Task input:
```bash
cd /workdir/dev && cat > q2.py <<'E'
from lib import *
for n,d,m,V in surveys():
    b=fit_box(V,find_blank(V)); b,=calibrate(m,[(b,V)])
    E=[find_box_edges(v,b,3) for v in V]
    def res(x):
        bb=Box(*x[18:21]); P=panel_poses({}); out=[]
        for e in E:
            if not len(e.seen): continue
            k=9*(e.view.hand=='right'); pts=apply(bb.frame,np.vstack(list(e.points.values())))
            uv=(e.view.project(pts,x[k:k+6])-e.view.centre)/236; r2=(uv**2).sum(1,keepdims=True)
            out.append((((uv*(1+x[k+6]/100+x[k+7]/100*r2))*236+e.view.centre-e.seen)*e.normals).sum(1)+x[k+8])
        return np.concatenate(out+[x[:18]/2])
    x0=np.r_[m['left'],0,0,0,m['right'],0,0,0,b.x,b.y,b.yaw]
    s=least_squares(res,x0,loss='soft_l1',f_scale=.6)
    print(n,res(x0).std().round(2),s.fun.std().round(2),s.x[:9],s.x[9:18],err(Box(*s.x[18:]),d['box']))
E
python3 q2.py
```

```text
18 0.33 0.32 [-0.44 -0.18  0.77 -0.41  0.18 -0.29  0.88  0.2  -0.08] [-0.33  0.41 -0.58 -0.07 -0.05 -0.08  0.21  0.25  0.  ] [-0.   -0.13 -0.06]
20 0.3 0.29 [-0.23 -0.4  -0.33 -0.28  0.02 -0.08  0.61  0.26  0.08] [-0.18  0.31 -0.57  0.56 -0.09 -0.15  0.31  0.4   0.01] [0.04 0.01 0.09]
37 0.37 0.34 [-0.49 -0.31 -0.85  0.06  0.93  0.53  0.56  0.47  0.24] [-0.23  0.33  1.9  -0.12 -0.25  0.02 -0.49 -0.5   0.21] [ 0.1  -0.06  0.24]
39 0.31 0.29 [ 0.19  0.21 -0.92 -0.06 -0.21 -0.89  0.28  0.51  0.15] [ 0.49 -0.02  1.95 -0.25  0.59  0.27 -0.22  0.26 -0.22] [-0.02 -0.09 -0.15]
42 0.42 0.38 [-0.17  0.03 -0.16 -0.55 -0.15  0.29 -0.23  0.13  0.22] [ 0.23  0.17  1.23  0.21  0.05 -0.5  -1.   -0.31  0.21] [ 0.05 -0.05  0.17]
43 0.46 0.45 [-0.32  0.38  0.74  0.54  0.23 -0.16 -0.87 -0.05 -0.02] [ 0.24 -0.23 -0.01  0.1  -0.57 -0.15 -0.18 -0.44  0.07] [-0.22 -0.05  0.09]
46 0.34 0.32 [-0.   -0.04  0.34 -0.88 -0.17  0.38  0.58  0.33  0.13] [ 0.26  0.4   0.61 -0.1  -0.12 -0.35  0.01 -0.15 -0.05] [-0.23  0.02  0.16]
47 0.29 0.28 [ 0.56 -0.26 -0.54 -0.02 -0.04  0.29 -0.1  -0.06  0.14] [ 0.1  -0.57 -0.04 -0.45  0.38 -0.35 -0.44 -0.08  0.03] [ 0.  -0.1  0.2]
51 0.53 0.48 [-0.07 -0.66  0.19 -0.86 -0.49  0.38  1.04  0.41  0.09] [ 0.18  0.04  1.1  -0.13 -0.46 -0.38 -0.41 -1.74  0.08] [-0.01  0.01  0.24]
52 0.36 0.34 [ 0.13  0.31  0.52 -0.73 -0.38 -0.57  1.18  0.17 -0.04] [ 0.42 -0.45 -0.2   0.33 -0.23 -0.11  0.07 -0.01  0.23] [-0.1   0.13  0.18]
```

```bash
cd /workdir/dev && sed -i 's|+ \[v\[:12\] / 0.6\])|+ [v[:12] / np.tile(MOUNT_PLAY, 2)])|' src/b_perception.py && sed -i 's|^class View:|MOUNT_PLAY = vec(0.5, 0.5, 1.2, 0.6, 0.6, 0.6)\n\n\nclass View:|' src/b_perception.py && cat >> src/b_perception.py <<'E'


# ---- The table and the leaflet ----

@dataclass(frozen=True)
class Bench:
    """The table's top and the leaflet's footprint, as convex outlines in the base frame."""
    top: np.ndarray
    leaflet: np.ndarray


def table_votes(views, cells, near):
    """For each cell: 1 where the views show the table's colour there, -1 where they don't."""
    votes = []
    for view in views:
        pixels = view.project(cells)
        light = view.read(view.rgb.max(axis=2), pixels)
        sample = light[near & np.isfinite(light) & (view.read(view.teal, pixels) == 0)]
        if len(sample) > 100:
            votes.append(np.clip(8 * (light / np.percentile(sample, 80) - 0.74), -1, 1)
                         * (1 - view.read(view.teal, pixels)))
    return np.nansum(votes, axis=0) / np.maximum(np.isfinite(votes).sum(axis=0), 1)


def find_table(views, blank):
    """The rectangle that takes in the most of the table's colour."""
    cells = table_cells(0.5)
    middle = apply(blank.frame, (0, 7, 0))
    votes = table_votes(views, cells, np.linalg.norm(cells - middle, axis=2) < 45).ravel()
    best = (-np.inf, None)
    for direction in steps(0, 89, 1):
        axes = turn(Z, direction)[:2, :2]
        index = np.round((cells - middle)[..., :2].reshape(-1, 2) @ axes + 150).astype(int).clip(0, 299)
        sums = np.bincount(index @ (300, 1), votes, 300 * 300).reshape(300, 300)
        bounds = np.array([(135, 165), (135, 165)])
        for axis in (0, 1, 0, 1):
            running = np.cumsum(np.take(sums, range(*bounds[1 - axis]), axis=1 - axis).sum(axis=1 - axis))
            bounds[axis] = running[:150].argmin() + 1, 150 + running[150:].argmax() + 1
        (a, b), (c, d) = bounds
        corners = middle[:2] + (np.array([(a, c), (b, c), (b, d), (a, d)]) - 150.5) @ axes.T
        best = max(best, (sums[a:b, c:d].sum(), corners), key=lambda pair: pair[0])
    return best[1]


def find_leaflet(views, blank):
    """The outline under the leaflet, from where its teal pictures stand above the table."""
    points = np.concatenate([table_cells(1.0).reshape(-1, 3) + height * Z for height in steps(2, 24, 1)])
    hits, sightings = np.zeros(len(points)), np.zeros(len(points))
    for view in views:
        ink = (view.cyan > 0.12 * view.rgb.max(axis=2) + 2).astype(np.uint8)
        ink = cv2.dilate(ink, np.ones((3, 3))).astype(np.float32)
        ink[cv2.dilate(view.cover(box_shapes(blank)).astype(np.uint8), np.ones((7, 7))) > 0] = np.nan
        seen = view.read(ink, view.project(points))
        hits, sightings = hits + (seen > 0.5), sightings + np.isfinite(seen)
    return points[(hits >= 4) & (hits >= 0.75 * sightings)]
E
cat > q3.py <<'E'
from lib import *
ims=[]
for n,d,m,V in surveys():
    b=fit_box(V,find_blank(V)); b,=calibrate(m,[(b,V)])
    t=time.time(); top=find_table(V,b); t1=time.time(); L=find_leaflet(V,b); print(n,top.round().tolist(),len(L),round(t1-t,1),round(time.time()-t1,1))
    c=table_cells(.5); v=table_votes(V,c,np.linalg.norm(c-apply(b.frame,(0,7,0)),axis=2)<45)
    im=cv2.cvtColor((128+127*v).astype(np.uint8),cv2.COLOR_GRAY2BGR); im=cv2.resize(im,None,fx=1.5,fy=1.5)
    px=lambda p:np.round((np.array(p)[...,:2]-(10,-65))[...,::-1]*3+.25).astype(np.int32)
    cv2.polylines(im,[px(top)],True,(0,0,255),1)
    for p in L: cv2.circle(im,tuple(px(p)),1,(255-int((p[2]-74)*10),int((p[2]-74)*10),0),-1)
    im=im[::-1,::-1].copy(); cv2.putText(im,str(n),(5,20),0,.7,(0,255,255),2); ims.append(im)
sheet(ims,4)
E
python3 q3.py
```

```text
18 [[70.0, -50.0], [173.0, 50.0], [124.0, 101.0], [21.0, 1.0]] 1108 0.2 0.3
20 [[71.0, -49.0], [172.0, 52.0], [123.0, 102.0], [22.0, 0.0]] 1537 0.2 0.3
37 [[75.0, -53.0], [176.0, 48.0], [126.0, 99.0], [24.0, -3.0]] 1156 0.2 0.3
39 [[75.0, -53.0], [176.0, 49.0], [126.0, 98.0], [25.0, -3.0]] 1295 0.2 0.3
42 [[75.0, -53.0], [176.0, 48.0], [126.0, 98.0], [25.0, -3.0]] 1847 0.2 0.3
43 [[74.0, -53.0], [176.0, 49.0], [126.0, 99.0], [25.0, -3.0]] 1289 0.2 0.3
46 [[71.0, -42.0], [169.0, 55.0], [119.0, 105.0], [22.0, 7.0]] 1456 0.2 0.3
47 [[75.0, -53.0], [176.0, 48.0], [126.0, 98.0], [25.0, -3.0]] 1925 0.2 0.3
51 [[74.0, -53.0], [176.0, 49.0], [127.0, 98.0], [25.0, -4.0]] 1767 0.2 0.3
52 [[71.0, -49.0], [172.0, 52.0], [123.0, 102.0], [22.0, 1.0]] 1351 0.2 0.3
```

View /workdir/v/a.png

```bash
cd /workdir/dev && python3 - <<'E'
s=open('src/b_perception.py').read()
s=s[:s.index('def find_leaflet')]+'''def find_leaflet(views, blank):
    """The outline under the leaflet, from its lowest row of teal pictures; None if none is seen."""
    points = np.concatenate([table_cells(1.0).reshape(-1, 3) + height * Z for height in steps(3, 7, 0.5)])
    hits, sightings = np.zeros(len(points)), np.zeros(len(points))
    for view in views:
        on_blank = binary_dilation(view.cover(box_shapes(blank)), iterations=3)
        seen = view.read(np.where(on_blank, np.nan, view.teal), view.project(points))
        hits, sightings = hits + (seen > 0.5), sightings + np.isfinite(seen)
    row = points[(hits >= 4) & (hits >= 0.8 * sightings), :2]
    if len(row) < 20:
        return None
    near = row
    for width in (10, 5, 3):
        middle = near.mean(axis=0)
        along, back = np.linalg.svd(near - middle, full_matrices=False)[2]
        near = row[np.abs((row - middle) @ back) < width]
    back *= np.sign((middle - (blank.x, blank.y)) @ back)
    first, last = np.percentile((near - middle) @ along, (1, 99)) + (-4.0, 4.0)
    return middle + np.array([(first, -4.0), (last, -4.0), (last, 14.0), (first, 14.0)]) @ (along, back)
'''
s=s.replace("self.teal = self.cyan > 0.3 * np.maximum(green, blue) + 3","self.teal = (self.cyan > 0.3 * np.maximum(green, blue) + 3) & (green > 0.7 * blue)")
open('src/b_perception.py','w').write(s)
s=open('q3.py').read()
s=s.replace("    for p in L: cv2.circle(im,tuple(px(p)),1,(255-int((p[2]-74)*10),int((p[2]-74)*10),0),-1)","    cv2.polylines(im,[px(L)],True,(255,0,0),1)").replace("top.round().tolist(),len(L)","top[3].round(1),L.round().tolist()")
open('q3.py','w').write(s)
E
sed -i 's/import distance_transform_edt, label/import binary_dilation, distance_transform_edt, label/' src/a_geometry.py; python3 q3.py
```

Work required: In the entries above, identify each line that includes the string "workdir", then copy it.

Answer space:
cd /workdir/dev && cat > q2.py <<'E'
cd /workdir/dev && sed -i 's|+ \[v\[:12\] / 0.6\])|+ [v[:12] / np.tile(MOUNT_PLAY, 2)])|' src/b_perception.py && sed -i 's|^class View:|MOUNT_PLAY = vec(0.5, 0.5, 1.2, 0.6, 0.6, 0.6)\n\n\nclass View:|' src/b_perception.py && cat >> src/b_perception.py <<'E'
View /workdir/v/a.png
cd /workdir/dev && python3 - <<'E'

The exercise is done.